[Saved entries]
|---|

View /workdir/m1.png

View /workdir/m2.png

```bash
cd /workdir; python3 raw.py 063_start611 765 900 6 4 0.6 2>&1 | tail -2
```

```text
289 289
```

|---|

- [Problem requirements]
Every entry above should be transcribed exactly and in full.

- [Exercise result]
View /workdir/m1.png

View /workdir/m2.png

```bash
cd /workdir; python3 raw.py 063_start611 765 900 6 4 0.6 2>&1 | tail -2
```

```text
289 289
```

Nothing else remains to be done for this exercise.